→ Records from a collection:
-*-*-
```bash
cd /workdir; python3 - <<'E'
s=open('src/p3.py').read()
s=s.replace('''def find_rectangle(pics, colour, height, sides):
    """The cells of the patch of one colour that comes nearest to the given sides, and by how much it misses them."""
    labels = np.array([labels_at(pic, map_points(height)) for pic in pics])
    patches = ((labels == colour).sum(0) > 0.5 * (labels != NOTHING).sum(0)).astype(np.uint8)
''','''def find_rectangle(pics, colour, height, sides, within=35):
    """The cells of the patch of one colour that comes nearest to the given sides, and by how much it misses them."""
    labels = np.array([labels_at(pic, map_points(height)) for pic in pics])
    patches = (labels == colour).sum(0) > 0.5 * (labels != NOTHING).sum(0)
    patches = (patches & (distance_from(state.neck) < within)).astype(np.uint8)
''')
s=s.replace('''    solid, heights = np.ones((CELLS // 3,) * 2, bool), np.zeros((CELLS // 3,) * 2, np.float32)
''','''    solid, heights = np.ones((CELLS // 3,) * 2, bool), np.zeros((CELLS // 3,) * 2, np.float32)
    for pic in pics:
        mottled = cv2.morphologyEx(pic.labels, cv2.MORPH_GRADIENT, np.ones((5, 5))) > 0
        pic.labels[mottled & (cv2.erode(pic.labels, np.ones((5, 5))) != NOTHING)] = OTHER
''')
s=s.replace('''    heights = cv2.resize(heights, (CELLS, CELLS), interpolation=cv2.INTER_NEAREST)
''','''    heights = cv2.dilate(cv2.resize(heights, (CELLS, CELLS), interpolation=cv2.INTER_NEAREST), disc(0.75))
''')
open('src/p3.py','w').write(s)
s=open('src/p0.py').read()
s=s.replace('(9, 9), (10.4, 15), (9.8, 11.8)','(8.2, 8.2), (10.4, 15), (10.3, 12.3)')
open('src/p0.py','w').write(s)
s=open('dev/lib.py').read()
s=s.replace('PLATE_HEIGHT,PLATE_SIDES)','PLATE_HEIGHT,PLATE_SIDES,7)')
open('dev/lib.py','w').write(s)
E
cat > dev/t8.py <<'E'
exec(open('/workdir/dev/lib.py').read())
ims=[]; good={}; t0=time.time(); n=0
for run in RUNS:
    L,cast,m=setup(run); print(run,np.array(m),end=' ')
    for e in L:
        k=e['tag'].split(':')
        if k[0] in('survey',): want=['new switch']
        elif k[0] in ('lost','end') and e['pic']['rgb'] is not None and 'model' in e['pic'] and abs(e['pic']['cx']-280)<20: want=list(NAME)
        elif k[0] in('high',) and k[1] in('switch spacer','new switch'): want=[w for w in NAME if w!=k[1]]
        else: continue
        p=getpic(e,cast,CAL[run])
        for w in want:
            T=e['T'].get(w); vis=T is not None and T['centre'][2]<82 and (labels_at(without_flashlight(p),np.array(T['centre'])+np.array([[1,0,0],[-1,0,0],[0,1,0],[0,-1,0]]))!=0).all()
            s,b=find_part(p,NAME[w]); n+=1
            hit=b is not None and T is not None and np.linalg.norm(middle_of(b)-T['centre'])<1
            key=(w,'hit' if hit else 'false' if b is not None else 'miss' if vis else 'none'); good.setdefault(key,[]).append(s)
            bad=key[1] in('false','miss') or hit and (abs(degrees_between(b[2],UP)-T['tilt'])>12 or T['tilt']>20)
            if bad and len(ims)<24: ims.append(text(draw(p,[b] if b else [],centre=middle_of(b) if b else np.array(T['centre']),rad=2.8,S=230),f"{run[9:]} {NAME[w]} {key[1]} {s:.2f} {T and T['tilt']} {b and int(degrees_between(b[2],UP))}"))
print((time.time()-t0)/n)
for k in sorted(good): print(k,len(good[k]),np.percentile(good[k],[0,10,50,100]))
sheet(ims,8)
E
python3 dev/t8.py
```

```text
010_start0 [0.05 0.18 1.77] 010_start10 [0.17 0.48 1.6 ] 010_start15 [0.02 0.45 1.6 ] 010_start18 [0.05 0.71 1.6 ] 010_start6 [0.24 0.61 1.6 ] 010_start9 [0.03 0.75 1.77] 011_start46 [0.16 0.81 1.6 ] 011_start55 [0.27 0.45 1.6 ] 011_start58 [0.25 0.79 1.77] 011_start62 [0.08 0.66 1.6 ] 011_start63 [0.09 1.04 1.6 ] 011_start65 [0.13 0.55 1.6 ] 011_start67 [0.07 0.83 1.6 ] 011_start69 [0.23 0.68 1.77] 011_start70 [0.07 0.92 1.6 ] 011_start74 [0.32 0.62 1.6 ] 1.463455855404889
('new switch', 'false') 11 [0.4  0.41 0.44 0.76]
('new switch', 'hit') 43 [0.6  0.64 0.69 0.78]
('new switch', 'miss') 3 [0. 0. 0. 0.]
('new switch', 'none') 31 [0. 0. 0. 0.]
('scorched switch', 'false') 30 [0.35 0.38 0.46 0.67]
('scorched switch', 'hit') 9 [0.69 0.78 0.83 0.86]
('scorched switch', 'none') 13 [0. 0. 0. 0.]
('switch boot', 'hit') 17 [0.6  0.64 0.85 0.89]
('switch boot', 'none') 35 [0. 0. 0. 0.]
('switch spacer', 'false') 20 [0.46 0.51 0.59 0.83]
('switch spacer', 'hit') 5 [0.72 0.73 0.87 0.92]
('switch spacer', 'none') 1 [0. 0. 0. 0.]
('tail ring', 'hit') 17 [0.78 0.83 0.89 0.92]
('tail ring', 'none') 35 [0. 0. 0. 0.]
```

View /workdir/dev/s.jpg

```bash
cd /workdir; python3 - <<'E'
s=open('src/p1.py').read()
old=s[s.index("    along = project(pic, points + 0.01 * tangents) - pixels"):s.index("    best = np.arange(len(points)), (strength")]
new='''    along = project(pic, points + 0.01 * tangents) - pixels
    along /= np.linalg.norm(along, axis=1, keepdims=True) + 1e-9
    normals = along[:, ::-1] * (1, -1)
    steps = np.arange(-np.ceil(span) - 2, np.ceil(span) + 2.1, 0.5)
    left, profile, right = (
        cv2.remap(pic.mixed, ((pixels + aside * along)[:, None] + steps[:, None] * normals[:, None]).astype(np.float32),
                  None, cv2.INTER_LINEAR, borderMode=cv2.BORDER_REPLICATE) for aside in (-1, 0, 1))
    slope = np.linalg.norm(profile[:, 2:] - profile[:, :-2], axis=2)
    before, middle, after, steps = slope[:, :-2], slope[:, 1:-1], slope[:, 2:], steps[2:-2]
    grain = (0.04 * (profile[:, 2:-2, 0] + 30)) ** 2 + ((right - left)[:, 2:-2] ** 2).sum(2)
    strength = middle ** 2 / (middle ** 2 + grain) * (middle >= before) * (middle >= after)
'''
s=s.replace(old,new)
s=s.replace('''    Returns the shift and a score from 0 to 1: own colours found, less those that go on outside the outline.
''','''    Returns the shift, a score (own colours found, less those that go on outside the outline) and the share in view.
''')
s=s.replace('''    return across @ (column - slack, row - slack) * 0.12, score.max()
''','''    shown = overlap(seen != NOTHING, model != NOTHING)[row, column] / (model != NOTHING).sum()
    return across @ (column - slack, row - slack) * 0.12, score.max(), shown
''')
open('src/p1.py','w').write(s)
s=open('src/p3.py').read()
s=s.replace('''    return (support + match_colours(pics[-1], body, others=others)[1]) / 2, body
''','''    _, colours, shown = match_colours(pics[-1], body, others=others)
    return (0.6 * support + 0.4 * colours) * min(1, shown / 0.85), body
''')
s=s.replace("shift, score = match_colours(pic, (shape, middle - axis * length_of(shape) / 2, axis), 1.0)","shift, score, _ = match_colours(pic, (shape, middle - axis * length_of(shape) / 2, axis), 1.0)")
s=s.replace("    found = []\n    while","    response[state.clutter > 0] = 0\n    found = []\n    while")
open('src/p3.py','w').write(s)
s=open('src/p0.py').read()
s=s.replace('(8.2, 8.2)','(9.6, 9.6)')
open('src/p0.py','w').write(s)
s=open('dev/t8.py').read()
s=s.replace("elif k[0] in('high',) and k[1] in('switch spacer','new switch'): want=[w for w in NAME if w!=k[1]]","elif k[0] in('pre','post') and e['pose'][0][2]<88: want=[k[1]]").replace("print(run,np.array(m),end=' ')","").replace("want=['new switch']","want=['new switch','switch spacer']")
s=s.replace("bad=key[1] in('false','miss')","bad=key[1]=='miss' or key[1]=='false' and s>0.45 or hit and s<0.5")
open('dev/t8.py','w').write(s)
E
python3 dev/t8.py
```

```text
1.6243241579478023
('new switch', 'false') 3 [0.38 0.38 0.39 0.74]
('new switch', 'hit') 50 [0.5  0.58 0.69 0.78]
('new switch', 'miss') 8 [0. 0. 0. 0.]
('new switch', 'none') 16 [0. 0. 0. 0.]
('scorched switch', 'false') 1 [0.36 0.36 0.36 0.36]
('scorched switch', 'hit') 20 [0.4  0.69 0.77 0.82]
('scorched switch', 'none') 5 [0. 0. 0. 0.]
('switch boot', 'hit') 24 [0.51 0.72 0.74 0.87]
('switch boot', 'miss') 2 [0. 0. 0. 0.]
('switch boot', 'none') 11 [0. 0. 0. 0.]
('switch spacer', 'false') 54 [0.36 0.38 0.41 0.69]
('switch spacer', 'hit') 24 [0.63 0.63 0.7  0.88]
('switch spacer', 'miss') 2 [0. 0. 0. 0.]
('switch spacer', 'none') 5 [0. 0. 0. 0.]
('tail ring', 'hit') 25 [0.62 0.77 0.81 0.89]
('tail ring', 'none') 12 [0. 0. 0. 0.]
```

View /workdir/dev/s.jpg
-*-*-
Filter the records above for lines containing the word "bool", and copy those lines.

s=s.replace('''    solid, heights = np.ones((CELLS // 3,) * 2, bool), np.zeros((CELLS // 3,) * 2, np.float32)
''','''    solid, heights = np.ones((CELLS // 3,) * 2, bool), np.zeros((CELLS // 3,) * 2, np.float32)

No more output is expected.